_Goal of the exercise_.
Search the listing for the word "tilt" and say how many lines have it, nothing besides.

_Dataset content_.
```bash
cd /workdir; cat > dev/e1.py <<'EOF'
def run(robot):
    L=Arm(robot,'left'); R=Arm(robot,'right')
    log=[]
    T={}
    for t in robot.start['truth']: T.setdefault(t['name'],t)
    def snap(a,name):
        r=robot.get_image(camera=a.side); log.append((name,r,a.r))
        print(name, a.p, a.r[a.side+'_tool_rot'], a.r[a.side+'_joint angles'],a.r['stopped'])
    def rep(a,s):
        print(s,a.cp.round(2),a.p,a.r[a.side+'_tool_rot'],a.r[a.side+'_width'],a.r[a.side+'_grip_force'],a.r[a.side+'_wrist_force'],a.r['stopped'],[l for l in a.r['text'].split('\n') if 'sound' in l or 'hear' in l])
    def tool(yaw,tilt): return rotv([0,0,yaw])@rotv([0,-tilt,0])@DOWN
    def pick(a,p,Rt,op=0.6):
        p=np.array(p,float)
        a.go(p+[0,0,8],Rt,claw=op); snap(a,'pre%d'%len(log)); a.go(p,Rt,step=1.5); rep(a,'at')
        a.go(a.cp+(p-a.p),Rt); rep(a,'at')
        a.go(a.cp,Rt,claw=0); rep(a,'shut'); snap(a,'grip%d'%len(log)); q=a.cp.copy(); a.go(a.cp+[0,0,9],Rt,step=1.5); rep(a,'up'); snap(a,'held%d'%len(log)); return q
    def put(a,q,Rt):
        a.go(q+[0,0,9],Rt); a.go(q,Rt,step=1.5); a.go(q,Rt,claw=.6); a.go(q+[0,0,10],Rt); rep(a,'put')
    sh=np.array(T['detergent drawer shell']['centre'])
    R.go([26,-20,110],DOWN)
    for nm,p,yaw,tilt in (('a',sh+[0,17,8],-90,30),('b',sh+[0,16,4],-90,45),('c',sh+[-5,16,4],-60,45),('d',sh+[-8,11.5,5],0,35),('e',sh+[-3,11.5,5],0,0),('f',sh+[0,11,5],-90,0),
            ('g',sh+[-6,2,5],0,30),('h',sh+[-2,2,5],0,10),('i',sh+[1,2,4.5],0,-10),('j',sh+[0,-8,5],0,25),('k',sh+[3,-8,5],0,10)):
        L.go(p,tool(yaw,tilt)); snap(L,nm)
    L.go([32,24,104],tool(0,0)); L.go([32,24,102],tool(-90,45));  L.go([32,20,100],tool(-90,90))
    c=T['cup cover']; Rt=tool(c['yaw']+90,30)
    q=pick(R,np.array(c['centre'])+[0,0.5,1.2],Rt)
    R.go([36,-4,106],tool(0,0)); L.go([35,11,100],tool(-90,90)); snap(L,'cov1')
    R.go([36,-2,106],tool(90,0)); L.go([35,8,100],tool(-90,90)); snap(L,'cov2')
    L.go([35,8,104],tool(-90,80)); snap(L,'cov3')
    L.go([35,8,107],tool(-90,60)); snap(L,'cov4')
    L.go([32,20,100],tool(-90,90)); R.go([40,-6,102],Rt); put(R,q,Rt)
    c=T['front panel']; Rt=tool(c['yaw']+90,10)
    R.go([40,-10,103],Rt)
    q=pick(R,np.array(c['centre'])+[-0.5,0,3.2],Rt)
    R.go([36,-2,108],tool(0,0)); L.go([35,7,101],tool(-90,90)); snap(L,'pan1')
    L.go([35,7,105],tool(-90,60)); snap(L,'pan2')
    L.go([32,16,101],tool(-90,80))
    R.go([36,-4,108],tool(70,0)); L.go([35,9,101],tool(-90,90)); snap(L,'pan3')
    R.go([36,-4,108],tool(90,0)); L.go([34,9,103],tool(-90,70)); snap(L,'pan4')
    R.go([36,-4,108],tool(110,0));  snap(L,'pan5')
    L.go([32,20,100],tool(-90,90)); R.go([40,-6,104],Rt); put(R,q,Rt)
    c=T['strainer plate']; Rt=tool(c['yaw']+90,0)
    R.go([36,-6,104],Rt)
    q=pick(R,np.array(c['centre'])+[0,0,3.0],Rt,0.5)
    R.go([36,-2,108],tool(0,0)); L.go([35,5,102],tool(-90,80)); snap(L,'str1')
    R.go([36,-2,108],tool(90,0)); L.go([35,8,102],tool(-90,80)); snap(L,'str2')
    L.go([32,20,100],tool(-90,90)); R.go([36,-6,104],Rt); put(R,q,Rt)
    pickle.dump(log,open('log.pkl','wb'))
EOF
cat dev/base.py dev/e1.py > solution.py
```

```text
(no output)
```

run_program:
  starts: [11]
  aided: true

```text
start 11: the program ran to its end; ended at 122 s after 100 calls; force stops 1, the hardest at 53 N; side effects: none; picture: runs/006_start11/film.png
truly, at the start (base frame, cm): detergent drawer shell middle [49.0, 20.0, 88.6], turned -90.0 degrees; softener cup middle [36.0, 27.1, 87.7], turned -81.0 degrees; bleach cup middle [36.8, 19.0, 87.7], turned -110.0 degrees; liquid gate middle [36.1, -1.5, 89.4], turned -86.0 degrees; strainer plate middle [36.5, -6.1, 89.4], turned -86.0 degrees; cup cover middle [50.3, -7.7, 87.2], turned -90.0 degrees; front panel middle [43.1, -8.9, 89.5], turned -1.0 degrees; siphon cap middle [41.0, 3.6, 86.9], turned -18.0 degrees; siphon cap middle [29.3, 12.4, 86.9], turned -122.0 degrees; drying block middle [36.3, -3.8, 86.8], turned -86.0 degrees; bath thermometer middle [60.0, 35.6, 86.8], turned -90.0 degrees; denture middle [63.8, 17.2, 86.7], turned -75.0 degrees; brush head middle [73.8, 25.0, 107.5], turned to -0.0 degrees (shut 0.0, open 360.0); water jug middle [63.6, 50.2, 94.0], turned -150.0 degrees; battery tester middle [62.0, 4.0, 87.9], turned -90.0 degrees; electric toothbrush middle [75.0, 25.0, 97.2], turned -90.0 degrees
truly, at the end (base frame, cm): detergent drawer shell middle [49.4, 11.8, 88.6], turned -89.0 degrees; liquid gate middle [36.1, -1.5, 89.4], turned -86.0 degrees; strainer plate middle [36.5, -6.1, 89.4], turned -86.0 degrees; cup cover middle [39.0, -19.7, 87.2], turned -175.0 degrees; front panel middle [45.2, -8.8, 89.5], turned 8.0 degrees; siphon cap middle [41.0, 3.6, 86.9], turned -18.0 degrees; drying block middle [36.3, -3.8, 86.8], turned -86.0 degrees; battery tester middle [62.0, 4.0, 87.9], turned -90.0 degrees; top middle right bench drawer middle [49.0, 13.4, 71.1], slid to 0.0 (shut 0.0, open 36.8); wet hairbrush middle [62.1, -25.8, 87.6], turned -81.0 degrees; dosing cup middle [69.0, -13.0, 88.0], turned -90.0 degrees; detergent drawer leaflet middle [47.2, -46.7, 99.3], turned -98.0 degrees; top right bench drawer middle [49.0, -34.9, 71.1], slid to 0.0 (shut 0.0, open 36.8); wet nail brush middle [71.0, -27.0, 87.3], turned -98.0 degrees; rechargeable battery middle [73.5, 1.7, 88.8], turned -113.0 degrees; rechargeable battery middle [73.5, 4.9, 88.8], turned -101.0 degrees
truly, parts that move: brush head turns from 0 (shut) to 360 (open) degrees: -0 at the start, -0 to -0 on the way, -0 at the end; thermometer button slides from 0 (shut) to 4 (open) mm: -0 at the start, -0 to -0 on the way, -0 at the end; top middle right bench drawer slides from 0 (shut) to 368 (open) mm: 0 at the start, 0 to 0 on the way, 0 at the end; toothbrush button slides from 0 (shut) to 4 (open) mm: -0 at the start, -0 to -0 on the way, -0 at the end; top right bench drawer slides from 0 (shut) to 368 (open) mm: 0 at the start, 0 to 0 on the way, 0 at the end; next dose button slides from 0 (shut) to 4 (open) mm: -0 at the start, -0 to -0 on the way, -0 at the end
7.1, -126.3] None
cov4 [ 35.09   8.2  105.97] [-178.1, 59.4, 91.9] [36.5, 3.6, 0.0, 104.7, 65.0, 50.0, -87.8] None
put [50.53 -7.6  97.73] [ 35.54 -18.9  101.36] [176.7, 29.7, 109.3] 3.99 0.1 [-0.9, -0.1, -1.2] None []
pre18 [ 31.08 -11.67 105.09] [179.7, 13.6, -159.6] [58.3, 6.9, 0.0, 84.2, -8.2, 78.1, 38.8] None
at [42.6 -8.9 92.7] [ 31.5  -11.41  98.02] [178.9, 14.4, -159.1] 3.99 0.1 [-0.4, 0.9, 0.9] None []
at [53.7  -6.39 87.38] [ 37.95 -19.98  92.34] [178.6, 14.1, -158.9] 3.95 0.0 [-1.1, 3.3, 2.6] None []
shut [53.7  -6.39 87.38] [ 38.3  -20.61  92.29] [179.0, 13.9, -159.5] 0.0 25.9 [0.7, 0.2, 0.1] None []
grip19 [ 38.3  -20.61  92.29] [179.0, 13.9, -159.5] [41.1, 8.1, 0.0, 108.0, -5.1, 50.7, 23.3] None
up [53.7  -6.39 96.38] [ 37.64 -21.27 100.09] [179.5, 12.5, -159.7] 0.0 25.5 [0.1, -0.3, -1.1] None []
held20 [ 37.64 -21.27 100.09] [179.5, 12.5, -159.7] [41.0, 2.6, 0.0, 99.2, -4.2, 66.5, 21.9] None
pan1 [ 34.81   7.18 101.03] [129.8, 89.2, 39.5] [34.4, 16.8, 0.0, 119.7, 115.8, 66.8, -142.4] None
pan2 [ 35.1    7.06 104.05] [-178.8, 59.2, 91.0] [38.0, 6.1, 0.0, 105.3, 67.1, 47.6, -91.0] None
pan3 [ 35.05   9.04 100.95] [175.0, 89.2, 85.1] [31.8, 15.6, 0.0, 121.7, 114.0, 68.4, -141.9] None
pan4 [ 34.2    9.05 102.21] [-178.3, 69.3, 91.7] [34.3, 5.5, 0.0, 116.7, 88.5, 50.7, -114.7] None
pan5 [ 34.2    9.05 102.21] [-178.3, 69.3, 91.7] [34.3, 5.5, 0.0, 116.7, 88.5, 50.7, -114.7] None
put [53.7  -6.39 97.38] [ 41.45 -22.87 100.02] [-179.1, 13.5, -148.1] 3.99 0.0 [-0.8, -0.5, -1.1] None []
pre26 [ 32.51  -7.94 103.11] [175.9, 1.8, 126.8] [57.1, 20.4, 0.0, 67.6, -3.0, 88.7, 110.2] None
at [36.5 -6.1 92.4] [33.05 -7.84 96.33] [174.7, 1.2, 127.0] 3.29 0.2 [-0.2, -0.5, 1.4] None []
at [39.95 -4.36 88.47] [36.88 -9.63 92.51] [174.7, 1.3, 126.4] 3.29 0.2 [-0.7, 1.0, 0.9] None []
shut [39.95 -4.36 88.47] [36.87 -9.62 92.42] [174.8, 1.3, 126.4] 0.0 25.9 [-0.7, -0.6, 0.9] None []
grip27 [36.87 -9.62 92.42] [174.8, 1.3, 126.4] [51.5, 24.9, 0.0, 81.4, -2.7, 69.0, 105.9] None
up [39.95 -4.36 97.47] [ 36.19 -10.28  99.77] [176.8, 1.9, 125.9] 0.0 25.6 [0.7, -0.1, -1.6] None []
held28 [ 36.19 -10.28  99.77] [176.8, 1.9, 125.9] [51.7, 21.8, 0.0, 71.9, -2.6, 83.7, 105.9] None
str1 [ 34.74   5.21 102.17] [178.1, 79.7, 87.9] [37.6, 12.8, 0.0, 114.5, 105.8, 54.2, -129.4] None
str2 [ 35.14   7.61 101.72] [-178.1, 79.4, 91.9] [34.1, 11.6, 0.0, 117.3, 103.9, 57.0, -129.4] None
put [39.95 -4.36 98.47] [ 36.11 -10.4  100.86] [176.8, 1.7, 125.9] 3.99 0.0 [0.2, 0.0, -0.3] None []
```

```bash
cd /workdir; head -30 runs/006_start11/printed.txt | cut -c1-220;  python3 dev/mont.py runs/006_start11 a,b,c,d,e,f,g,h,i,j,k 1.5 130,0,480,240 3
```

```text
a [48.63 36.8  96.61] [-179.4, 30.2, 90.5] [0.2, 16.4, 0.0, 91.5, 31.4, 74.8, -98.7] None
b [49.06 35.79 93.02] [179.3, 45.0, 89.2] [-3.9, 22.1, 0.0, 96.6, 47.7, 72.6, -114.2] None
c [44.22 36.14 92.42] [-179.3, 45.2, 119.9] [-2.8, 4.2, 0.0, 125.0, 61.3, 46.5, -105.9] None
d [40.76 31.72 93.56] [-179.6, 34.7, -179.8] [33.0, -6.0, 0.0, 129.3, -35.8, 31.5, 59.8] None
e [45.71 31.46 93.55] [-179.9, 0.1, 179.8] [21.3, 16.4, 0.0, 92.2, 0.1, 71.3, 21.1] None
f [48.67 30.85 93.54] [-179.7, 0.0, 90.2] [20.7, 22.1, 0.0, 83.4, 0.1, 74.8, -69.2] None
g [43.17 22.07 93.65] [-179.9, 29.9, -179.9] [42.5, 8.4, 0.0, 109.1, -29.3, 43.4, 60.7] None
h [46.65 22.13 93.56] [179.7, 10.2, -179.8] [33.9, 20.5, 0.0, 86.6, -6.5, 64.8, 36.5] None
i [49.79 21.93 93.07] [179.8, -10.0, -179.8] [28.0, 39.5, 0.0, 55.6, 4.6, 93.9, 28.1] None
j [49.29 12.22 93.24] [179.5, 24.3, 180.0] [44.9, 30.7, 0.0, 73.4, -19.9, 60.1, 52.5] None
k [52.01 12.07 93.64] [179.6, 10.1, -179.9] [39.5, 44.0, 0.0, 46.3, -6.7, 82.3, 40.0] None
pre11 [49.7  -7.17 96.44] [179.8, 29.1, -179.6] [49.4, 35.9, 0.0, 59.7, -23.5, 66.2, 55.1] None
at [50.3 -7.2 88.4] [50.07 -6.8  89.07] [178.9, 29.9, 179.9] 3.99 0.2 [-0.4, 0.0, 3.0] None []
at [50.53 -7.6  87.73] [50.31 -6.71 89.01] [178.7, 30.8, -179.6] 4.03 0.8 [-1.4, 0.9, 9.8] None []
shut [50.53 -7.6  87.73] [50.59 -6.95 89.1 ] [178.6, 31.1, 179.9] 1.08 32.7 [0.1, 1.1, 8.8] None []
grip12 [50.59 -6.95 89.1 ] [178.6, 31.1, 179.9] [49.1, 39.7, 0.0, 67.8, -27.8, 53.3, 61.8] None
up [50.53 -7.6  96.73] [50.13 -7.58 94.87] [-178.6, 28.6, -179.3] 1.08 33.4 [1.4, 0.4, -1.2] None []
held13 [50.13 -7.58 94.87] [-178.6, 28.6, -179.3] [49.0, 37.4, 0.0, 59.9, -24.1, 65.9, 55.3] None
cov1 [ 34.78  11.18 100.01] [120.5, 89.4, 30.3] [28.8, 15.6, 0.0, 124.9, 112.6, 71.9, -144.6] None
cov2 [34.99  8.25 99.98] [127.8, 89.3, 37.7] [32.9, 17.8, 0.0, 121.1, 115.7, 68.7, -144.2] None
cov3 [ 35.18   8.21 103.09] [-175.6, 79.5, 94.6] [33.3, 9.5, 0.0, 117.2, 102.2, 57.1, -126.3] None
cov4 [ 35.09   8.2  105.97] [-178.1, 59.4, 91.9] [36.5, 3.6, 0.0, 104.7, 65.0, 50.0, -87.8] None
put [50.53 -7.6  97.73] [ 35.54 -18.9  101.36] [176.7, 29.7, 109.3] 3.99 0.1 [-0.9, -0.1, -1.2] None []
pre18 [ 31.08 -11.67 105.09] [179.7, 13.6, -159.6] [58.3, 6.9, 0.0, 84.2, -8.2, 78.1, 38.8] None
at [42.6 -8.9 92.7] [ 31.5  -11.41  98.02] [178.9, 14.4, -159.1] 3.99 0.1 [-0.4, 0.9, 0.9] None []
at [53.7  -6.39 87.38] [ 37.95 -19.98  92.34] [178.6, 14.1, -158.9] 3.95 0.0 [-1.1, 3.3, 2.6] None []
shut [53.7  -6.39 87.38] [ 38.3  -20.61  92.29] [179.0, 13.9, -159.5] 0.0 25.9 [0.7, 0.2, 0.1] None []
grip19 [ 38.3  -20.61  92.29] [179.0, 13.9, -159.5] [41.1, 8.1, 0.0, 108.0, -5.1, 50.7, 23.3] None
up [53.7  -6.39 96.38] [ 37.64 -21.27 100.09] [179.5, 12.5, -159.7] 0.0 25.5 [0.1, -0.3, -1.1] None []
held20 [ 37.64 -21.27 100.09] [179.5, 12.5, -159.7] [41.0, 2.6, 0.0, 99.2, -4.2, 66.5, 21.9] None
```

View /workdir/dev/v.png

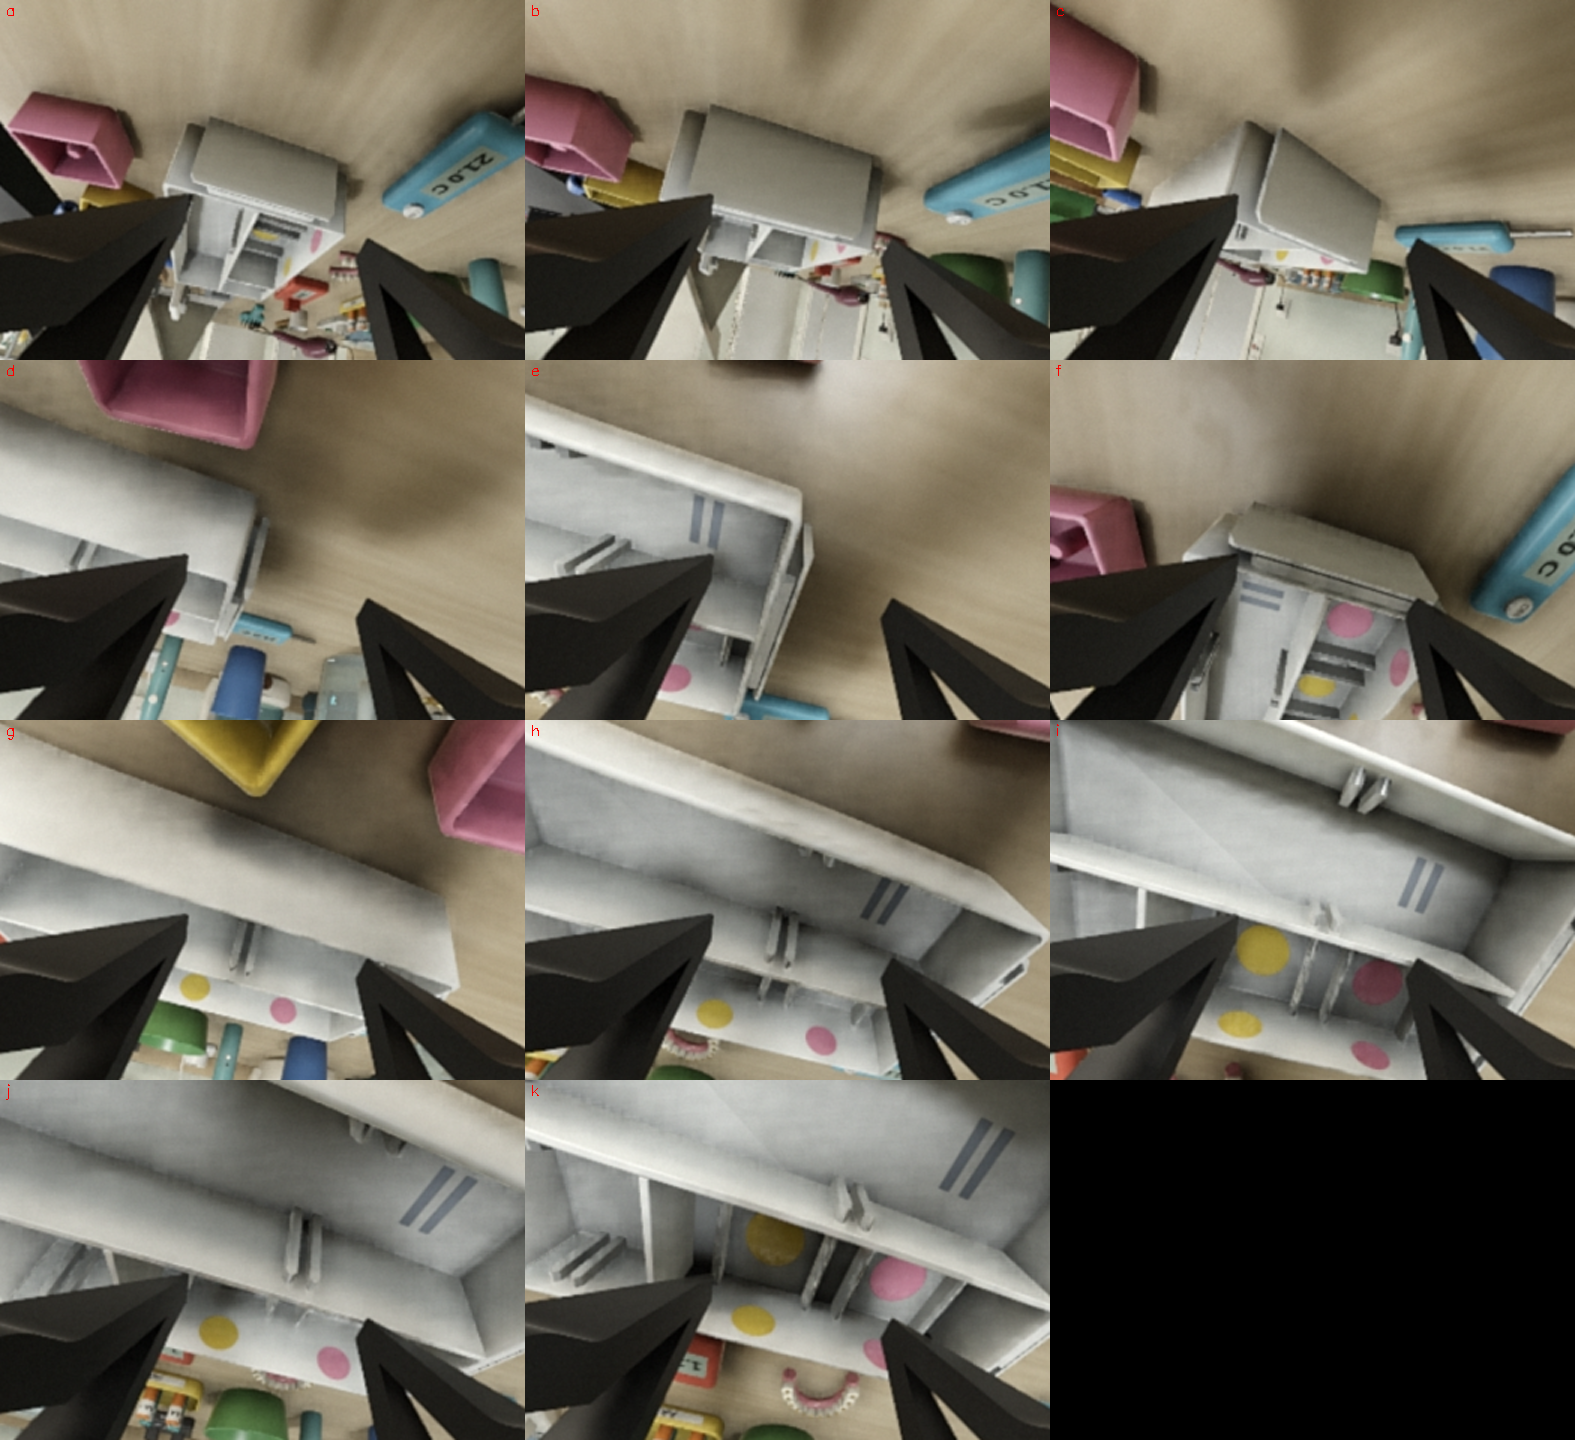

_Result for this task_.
3